Beyond Blanket Masking: Examining Granularity for Privacy Protection in Images Captured by Blind and Low Vision Users¶
Reading Notes¶
Visual assistant systems leverage VLMs but can also expose personal information, specially when used by vision impaired users that don't even know that they are seeing personal data. The authors propose a framework to improve personal information masking by a fine-grained segmentation rather than coarse-grained, preventing non-personal information from being masked by accident.
They say that their system preserves +26% of image content, provide useful responses 11% and identify image content by 45%, but doesn't state this numbers compared to what.
They argue that by specifically masking only the critically private data, they can enhance the ability of VLMs to help the blind and visually impaired users. For example, instead of masking the whole financial form, they mask only the high-risk information, they can still provide form information for the Q/A system.
They evaluate how well their system can mask fine-grained information, and how this fine-grained masked images can enhance Q/A performance of VLMs.
In the end of the introduction they properly state their gains: compared to the ratings of full-object masking.
they calculated a risk score based on the Identity Ecosystem Graph, and the Identity Threat Assessment and Prediction (ITAP) dataset, which contains 5,906 news reports of identity theft. By linking each kind of information with its resulting consequences they established a risk score to determine the relevancy of each personal information.
Based on the Identity Threat Assessment and Prediction (ITAP) dataset, which contains 5,906 news reports of identity theft, a risk score is computed and used to evaluate if each piece of detected personal information is of high or low risk, masking those of high risk while leaving the low risk untouched.
They leverage VLMs to detect possible private information, and to draw a bounding box around it. Then, they crop it and rotate it to help the text detection. They use OCR to recognize texts and another VLM to enhance the bounding box and correctly align to the original coordinate space. Finally, they assess the risk score of the detected information, if it is considered of high-risk, the region is masked.

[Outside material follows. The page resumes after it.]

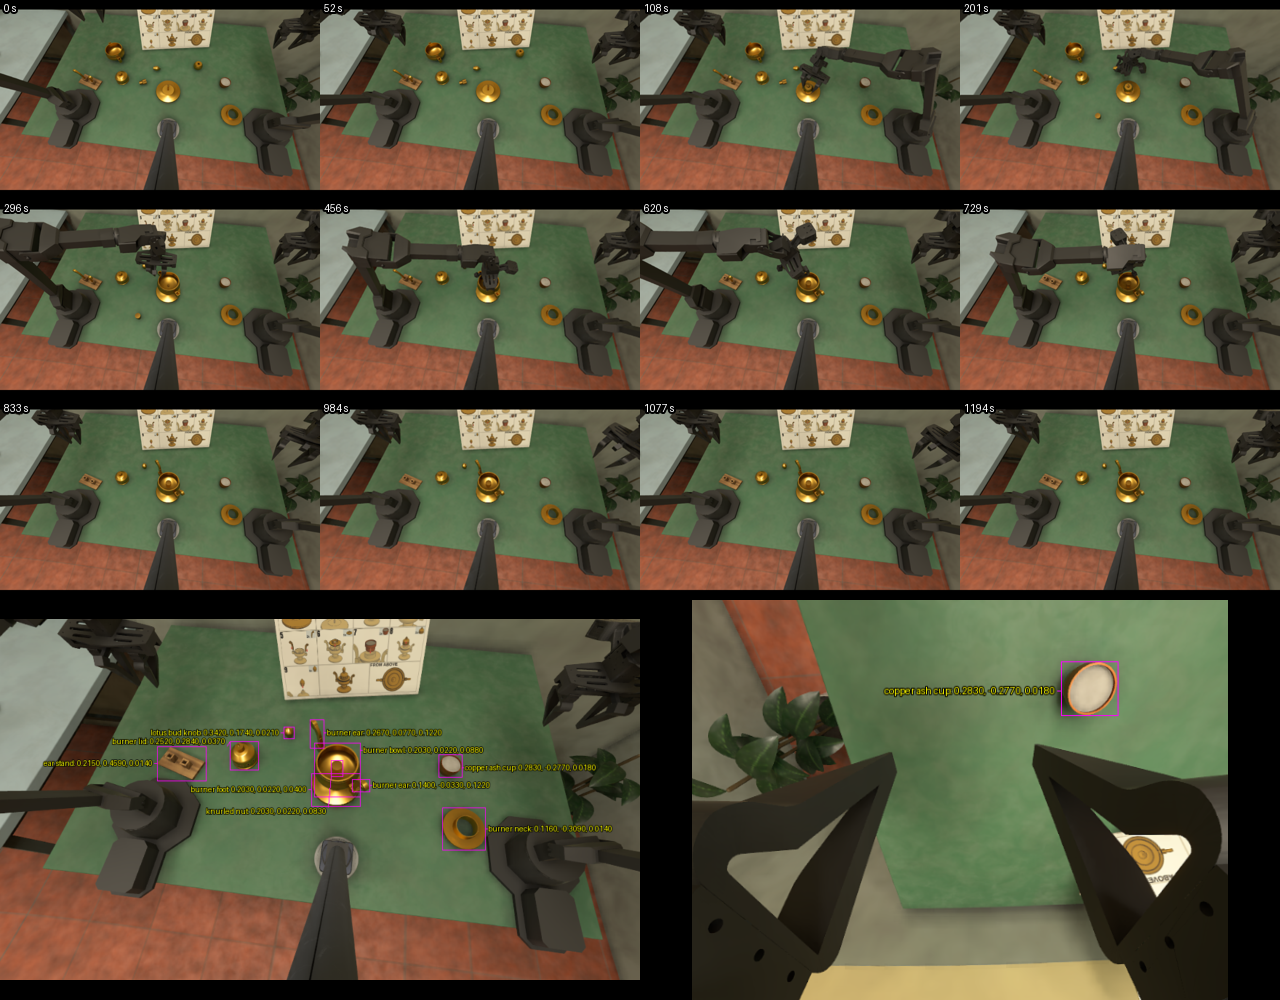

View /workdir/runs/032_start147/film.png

To experiment they framework they employ the BIV-Priv-Seg dataset, containing images captured by blind and low-vision users on private objects with 'props' information. They compare the proposed framework with two other strategies: complete masking with full-object masking and fine-grain masking of all information related to private object.
The images processed by these three distinct approaches are then used in a VQA task, synthesized by the authors. The first step is Object Recogition, where they ask a VLM if a personal object is present in the image, computing model's likelihood of answering "yes". The final step is to ask BLV users relevant questions based on the VizWiz dataset. Since they don't have ground-truth asnwers for these questions, they only ask if the question is answerable or not.
They conducted a human annotation study to rate the quality of those three different masking strategies. The performance could not be improved when the private object was not the focus of the question.
For some cases, their framework performed better, but for some cases "many questions relate to information that falls near the boundary of being high-risk".
Summary and contribution¶
Recently, visual assistant systems powered by visual language models (VLMs) have become more prevalent. However, specially for the visually impaired users, the presence of private information in the images being capture can negatively impact the capabilities of such systems. Common approaches for such privacy concerns involve coarse-grained masks that, while protecting private information, can potentially hide the whole private object and, by doing so, prevents VLMs for answering questions related to the target object. To address this issues, the paper proposes a fine-grained privacy protection framework capable of hiding private information whilst keeping the private object visible and detectable by the visual assistant system. The framework leverages VLMs and a computed risk score to detect, segment, orient and efficiently mask high-risk private information in a fine-grained level, keeping the low-risk information and the whole object still visible. Such approach was able to preserve more image content, enhance the ability of VLMs to provide useful responses and to identify the image content.
Strengths¶
Consider the significance of key ideas, experimental or theoretical validation, writing quality, data contribution. Explain clearly why these aspects of the paper are valuable.
The paper addresses an important and noble research field. VLMs are becoming more prevalent in a variety of areas, and their ability to enhance visual assistant systems is really promising. The paper is well-written and objectively describes its contributions and proposed framework. The experimental setup is well-defined and successfully evaluates the capabilities of the proposed framework.
Weaknesses¶
The paper didn't further investigate the shortcomings of its proposed method, only reporting where it didn't perform so well, and superficially stating that it was due to borderline confidence. The results reported in its abstract was a little confusing, and only by reading through the introduction it became clear that their results were based on the common approach of full-object masking. Finally, it also lacked a session or sentence about future works.
Justifying the rating¶
What are the most important factors in your rating?
The paper proved to be relevant, promising, and well-written. The proposed framework is clever, simple and efficient, and leverages the same VLMs tools it is set to help improve.
Comments to authors¶
The results in the abstract should state that they are compared to full-object masking. A comparison of the proposed framework with a standard deep learning network should prove interesting and could further highlight the contribution. Finally, a deep exploration of the shortcomings of the proposed method and some hints of possible future works would help improve the robustness of the paper.